Old Herb, New Tricks

Ginseng, a long-revered energy booster, helps blood sugar too.

By Lisa James

July/August 2006

If there’s any herb with an exotic cachet, it’s ginseng. This elusive prize has drawn ’seng hunters deep into the cool northern forests in which it thrives; in China ginseng was thought to morph into a person or bird to evade capture. The enchanted root has also sparked commerce—it was the first major US export to the East—as well as conflict, with the fortunes of empires rising and falling on the ginseng trade.

Ginseng fever has been fueled by a near-reverential awe for the plant’s medicinal properties.

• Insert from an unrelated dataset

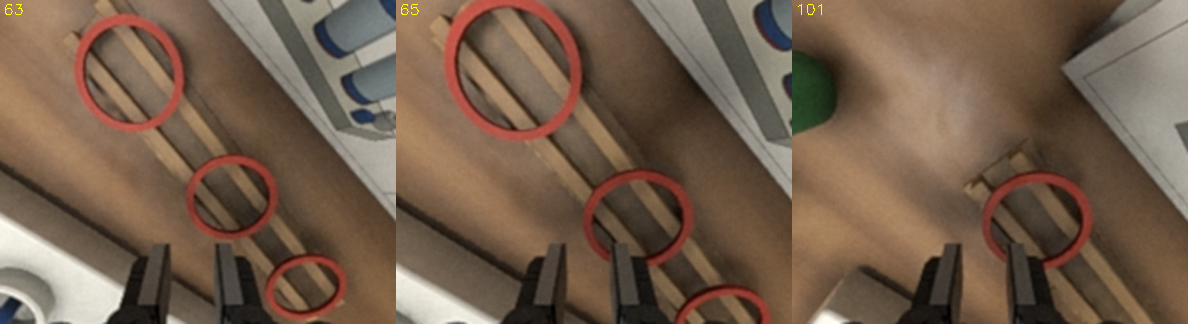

Chinese healers describe ginseng as a warming “emperor” herb for its subtle-yet-powerful ability to harmonize the flow of life-energy, or qi, within the body, and use it to fight fatigue and revive male sexual prowess. Modern botany has recognized the distinctions among ginsengs from different parts of the world by assigning them to separate species; the most famous is Panax ginseng, the “Korean” or “red” variety native to northern Asia. And modern medicine has teased facts about ginseng’s therapeutic value out from the myth—a process that has yielded valuable information on how ginseng can be used today.

Stopping Sugar Surges

The latest word on ginseng is its ability to moderate levels of glucose, or blood sugar—no small feat in an age when glucose-control problems are skyrocketing worldwide. In one study involving 30 people with diabetes, ginseng brought levels of hemoglobin A1C, a standard blood-sugar measure, down into the normal range. (American ginseng, species P. quinquefolius L., has also shown an ability to control glucose.) In addition, researchers have found that ginseng improves the ability of insulin to properly regulate glucose levels, the control mechanism that breaks down in type 2 diabetes.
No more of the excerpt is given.